Geochemical data: Major oxides

In the sub-surface sediments, SiO₂ varies from 57.62–79.28 wt % and is depleted towards the top of the profile. The Al₂O₃ ranges from 9.57–17.18 wt % and shows a negative correlation with Si. TiO₂ ranges between 0.18 and 0.75 wt %. The values of Fe₂O₃ vary from 1.67–5.49 wt %, showing a negative correlation with Si. Highly mobile elements like Ca, Na and P show a positive correlation with Si. The values of CaO do not show much variation in its wt %. Similarly, Na₂O and P₂O₅ do not show much variation in their values and show a positive correlation with Si (S3 File and S1 Fig).

The Weathering Index of Parker (WIP) has been used to ascertain the mobilization of elements during the process of weathering [12]. This is dependent upon the concentration of alkali and alkaline earth elements (Na, K, Ca and Mg), which are the most mobile of the major elements. The observed variations in the values of weathering indices throughout the trench reflect the changes in weathering intensity. The higher the values, lesser the weathering of the rocks. The WIP index falls between 47.8 and 33.5, which reveal the extent of chemical alteration in a proglacial environment (Fig 8).

Discussion

Palaeovegetation, palaeoclimate and correlation with respect to the Indian Himalaya

1580 to 1330 yr BP.

The time interval of 1580 to 1330 yr BP, is marked by a AP/NAP ratio of 81/19%. The vegetation composition represents higher values of conifers: Pinus, Cedrus, Abies and Picea, amongst which Pinus is having the highest frequencies (41–71%). The broad-leaved arboreals comprising Corylus, Betula, Ulmus and Alnus, however, have fewer values. Moisture loving elements, like pteridophytic spores, are scarce. This vegetation, which is best reflected in the decreased values of broad-leaved elements, suggests that cold-dry climatic conditions existed in the region during that time. The presence of Artemisia, a prominent high-altitude steppe element, in good amounts, also points towards low moisture availability. With the onset of the colder conditions, the thermophilous broad-leaved forests had declined; while on the other hand, the cold-tolerant coniferous forests, and the steppe-ground vegetation continued to flourish. The magnetic susceptibility values are somewhat compatible with the palynological data, though subtle variations between the two can be observed. The low values of χlf in the bottom part of the profile around 1580 to 1330 yr BP, as compared to the values in later part, suggest that during this period the area was under the influence of a cold and dry climate.
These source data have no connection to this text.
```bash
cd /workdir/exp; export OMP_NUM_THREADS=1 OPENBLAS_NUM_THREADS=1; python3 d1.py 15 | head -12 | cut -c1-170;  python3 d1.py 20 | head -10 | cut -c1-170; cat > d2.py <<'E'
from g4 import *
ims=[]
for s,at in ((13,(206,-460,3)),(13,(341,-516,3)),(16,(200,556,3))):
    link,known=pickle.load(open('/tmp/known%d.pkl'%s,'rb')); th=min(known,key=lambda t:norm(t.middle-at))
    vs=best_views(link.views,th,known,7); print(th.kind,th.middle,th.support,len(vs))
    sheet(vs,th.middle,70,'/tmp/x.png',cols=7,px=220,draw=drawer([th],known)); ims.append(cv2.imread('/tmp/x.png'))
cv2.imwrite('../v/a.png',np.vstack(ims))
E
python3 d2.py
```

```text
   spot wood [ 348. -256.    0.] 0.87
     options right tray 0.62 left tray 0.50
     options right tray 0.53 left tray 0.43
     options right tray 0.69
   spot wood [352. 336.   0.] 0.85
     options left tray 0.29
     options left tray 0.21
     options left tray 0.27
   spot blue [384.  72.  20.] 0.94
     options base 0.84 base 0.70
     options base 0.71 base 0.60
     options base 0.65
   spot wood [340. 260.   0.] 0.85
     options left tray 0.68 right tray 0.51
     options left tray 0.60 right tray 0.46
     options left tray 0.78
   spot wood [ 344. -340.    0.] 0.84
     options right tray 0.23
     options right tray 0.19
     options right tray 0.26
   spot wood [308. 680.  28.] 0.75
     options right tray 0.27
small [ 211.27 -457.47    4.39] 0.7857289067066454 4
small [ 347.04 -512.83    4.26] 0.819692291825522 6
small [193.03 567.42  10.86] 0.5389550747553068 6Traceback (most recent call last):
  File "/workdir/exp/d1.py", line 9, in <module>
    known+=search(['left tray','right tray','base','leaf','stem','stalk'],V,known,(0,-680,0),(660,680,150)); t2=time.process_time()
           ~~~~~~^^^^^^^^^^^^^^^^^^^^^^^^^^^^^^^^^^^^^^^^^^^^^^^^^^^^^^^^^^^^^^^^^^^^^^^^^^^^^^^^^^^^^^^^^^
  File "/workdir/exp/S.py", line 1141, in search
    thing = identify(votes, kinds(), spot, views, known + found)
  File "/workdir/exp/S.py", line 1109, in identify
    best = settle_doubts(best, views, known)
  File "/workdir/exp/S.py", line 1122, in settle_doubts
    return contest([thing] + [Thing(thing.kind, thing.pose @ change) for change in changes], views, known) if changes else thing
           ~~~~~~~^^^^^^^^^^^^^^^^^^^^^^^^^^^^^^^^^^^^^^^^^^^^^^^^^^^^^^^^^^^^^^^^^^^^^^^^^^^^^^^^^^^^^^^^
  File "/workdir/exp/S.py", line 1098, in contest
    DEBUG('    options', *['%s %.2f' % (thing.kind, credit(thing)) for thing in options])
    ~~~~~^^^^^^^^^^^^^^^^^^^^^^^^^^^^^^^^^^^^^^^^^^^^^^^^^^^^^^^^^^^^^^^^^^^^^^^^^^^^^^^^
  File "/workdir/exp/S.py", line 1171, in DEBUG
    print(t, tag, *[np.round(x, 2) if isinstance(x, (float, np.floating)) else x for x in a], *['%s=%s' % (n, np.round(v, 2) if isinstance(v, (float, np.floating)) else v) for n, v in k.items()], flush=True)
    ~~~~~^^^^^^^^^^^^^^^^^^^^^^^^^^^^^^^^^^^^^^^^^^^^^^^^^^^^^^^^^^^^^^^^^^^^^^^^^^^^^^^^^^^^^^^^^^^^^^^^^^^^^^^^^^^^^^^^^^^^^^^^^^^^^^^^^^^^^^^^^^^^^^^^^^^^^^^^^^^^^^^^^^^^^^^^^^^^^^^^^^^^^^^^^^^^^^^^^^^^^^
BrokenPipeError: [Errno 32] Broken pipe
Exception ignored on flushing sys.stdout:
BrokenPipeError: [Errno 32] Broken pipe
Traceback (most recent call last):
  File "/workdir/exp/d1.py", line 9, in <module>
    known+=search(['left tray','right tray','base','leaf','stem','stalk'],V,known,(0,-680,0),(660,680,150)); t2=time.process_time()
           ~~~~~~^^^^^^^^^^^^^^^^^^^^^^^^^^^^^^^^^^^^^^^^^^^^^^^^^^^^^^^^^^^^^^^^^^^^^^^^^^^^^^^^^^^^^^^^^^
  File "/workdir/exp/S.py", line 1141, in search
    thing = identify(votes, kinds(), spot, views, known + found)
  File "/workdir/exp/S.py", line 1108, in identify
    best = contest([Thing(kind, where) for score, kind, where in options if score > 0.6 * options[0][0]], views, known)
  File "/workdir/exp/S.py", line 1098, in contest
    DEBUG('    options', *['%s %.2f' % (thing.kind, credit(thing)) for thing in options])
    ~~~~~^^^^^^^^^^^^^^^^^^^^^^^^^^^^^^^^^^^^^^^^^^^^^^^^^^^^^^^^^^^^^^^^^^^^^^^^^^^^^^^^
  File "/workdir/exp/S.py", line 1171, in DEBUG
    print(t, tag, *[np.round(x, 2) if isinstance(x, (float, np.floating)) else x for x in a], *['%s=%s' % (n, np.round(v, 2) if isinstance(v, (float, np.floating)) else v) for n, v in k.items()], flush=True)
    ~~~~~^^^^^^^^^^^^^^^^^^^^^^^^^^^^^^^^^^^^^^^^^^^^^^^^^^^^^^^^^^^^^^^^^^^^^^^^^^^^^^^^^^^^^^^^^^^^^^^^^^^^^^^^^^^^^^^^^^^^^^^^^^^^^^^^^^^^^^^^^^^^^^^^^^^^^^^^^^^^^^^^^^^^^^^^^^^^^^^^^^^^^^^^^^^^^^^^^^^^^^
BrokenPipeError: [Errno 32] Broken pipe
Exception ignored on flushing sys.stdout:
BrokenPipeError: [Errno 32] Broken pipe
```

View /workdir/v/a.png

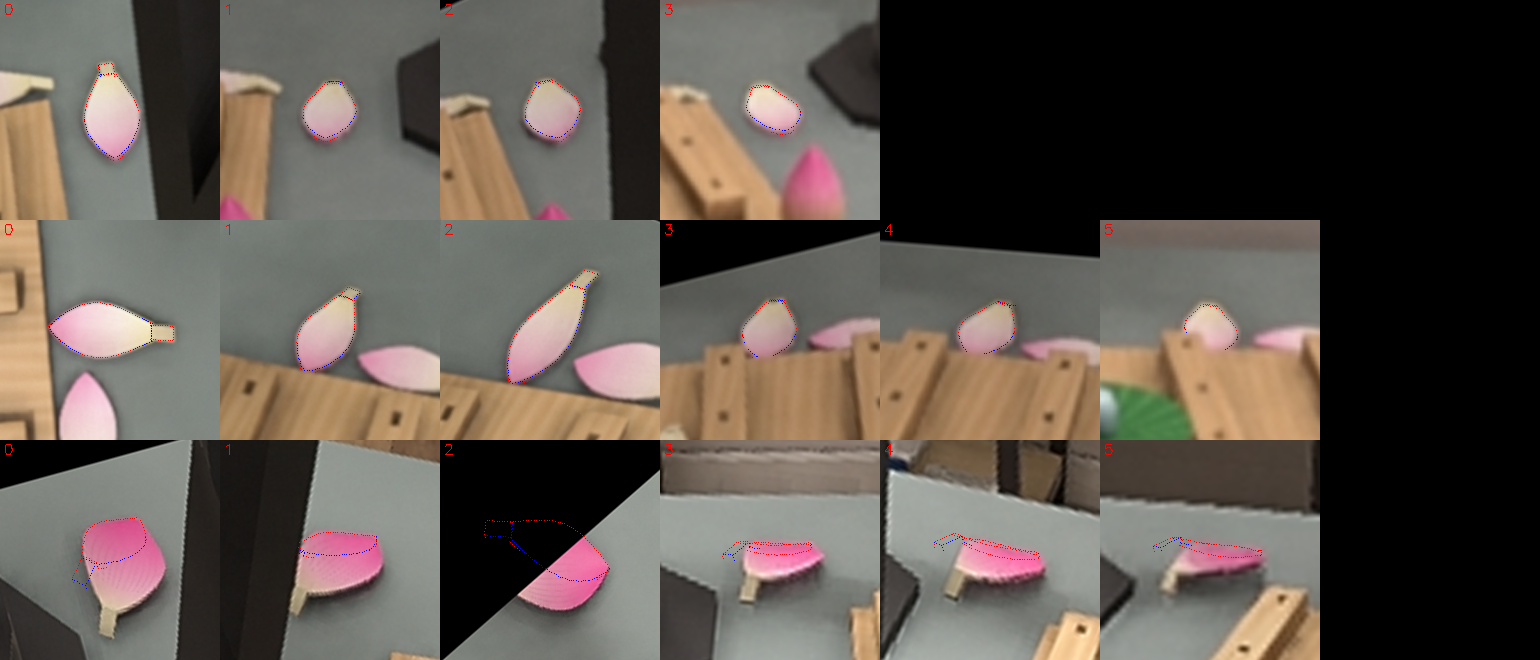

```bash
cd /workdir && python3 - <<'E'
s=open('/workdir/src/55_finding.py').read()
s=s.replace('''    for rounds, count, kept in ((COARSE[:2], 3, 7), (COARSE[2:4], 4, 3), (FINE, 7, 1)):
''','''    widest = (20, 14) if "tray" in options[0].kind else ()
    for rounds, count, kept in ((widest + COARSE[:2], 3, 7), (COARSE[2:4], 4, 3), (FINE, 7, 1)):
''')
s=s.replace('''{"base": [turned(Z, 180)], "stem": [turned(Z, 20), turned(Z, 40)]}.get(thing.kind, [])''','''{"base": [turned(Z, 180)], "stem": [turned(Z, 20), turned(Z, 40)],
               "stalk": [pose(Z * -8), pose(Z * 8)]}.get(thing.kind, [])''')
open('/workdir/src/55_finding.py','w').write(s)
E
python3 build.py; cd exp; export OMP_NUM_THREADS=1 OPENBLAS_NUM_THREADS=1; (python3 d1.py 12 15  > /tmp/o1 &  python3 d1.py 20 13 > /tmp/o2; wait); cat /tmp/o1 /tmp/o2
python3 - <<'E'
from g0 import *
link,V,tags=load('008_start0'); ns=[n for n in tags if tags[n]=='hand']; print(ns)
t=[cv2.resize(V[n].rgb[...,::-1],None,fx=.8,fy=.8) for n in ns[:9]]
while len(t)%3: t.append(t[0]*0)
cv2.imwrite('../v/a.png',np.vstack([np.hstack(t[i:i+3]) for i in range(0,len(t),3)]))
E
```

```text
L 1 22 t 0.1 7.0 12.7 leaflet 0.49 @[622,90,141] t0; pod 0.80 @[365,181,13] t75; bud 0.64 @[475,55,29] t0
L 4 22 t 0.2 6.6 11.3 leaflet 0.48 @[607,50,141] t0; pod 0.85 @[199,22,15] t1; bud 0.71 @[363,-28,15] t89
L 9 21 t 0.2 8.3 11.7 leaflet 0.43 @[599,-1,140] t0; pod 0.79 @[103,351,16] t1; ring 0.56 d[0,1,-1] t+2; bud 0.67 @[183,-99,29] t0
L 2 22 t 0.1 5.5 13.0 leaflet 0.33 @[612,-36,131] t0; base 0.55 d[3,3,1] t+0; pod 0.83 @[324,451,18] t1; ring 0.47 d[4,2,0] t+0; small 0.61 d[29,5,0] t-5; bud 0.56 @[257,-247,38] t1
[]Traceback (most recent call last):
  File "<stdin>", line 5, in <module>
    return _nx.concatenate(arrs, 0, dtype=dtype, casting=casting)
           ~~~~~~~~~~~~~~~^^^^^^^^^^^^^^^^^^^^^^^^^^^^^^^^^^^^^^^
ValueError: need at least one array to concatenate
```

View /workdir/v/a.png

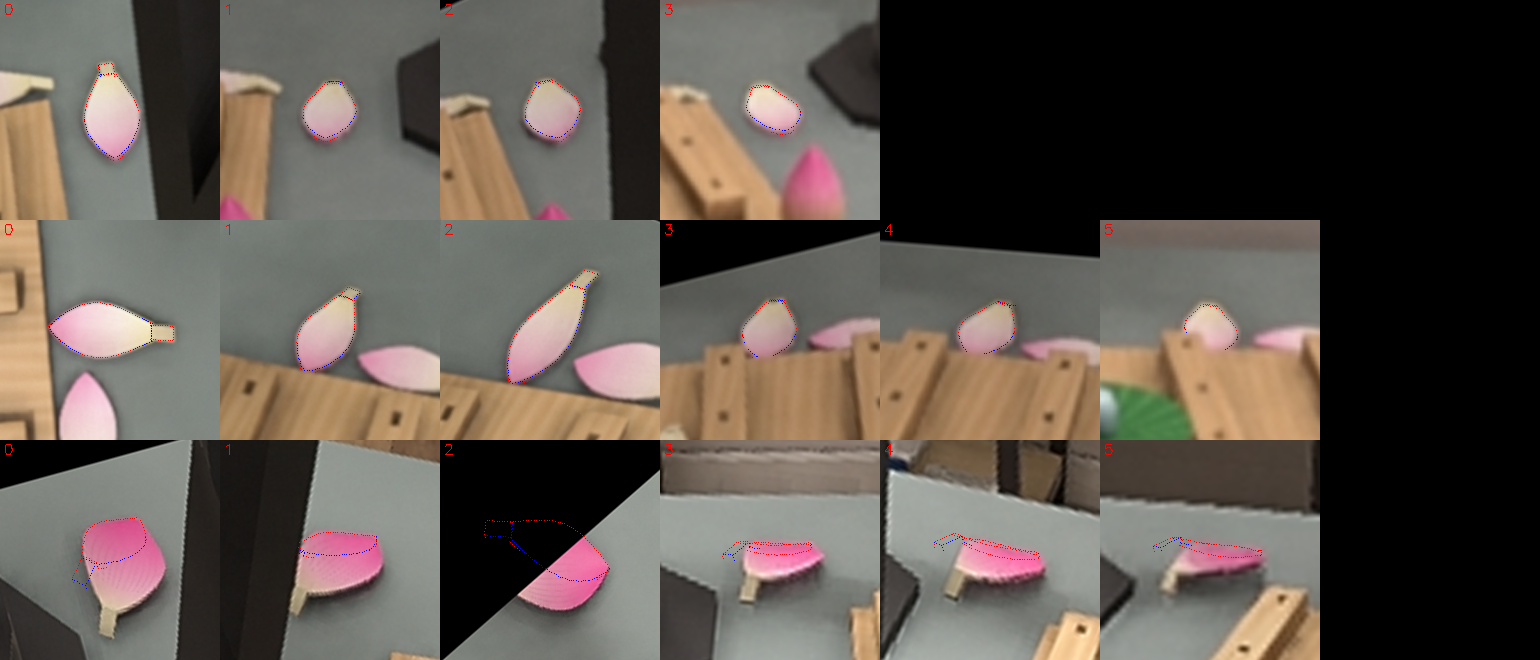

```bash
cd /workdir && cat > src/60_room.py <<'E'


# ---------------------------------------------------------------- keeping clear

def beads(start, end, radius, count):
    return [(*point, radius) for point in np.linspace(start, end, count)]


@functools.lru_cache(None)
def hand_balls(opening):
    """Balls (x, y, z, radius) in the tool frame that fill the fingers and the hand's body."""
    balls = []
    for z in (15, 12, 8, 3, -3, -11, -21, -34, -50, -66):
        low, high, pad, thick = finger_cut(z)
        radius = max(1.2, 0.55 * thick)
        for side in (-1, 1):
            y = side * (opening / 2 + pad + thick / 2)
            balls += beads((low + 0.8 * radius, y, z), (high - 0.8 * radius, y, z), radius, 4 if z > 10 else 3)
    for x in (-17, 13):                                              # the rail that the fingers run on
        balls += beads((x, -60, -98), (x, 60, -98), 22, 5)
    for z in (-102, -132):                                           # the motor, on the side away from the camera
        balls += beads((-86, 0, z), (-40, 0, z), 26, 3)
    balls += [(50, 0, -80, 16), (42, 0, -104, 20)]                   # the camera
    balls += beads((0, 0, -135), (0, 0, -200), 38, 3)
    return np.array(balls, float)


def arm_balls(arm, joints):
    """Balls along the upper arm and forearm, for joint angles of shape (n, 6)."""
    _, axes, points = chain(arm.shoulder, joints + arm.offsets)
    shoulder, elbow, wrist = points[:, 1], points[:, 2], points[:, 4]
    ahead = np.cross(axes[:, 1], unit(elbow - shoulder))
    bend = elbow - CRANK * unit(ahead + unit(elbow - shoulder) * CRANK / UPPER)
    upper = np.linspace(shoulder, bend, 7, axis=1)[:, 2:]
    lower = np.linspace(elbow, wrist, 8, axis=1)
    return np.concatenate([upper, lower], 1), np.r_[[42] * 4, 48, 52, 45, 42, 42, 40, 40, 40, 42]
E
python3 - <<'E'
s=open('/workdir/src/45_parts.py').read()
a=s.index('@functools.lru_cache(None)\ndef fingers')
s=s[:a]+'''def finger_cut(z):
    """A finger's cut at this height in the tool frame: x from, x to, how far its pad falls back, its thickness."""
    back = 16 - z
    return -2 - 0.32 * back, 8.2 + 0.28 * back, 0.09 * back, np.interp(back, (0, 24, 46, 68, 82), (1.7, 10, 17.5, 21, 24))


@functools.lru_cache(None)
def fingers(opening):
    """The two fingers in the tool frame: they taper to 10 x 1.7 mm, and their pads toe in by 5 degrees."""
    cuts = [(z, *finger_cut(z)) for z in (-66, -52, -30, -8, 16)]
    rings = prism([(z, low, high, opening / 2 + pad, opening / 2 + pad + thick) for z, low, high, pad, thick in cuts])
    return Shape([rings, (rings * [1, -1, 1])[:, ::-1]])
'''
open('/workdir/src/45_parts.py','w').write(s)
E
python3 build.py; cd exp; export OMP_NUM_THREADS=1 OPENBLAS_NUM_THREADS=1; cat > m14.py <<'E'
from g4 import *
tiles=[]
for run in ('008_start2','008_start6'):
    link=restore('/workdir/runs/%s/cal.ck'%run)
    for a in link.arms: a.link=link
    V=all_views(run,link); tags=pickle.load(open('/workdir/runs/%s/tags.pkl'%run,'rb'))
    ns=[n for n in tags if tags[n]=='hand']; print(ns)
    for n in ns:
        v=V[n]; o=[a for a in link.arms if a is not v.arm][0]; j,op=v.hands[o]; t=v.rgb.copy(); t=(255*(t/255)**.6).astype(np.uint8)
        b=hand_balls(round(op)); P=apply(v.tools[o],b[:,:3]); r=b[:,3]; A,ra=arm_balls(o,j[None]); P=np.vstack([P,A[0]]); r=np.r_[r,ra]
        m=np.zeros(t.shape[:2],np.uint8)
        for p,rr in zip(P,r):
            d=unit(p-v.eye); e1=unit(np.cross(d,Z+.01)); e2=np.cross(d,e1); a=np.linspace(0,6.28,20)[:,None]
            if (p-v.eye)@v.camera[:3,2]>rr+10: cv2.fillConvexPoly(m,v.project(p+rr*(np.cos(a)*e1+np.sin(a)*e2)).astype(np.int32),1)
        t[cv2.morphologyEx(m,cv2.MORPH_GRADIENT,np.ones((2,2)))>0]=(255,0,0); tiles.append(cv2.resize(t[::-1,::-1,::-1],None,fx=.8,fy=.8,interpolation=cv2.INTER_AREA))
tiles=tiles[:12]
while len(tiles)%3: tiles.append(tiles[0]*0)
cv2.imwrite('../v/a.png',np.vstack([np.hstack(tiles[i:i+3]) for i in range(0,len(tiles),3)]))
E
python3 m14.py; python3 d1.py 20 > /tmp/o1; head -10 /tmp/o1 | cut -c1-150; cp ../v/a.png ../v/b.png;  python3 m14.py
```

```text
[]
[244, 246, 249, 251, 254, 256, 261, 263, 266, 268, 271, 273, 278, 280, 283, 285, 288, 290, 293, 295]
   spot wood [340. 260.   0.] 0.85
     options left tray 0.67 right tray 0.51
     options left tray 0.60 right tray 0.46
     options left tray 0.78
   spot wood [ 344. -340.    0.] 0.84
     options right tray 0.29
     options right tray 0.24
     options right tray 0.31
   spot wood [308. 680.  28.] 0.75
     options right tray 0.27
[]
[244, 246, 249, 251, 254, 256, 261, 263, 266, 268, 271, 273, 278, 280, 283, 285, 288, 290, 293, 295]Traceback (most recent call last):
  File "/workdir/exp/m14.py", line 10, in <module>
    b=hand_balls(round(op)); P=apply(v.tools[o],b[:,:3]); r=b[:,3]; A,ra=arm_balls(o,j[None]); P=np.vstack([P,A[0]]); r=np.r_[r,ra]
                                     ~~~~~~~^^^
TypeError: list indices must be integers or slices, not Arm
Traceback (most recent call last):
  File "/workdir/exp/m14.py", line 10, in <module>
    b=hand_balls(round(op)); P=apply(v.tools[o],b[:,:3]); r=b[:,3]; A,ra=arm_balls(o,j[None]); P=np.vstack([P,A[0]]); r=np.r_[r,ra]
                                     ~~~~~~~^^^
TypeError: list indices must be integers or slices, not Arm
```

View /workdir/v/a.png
The geochemical data are also, more or less, synchronous with the mineral magnetic and palynological data. The lower part of the trench, between 1580 and 1270 yr BP, records higher WIP values, which indicate that the sediments were subjected to lower rates of weathering during that phase. This cold phase recorded between 1580 to 1330 yr BP is the initiation of a colder period: the Dark Ages Cold Period [31]; after probably the culmination of the Roman Warm Period (2500–1600 yr BP) [32], which could not be recorded in the profile due to unavailability of archives older than 1580 yr BP (Fig 8).

The above short cold-arid phase is, so far, not well-marked in other Himalayan regions, though it is broadly comparable to some records in the Trans Himalayan region. Palynological data from the Tso Kar Lake, Ladakh, suggest that an expansion of Chenopodiaceae-dominated steppe vegetation after 4.8 kyr BP, indicate a sudden shift towards aridity in the region. A further weakening in the ISM is possibly indicated by the scarce vegetation cover between 2.8 and 1.3 kyr BP [33]. Around the Takche Lake, Lahaul-Spiti, a dominance of grasses and sedges is observed under a cold-dry climate ca. 2 ka, and this phase continued till around 1 ka [34]. From the Kunzum La (Pass), Lahaul-Spiti, palynological studies indicate the prevalence of alpine-steppe vegetation around 2–1.8 ka BP, under a cold-dry climate [35]. Another study from Kunzum Pass, at Sitikher bog, indicates that the glaciers had advanced in the region under cold climatic conditions during 2300–1500 yr BP [36]. From the Eastern Himalaya, lesser numbers of palynological data are available; nonetheless, a study from Jore-Pokhari area in Darjeeling states that between 1600 and 1000 yr BP, the climate turned cooler, resulting in the reduction of broad-leaved tree-taxa and an increase in the conifers [37]. Similarly from the Kupup Lake, Sikkim, drier climatic conditions have been inferred between 1800 and 1450 yr BP, which is reflected in an increase in the herbaceous taxa, and a consequent decrease in broad-leaved arboreals [38].

1330 to 950 yr BP.

During the subsequent phase between 1330 and 950 yr BP, the overall AP/NAP ratio remains almost the same (82/18%), as the preceding zone. This zone is, however, distinguished by an increase of the broad-leaved taxa, especially Alnus and Ulmus, which record a perceptible rise in the pollen spectra. The pollen assemblage further suggests the prevalence of relatively more diverse vegetation, with improved frequencies of fern spores, algal and fungal remains. The changing vegetation pattern, especially in the latter part of this phase, suggests an amelioration in the climatic conditions towards a warmer phase, as manifested by the rising trend of thermophilous broad-leaved elements, and the subtle reduction of conifers. This is also corroborated with corresponding high magnetic susceptibility values, depicting a transition towards warmer and moist conditions. A high in the χlf values indicates increased fresh water influx during the warm-moist phases. The WIP values show a decline between 1270 and 870 yr BP, giving a picture of enhanced weathering, influenced by relatively moist conditions during that time period (Fig 8). Moreover, the culmination of the MCA at around 790 to 680 yr BP is well recorded in the palynological assemblages. Besides, a period of aridity within the MCA, between 950 and 790 yr BP, is discernible in the present study.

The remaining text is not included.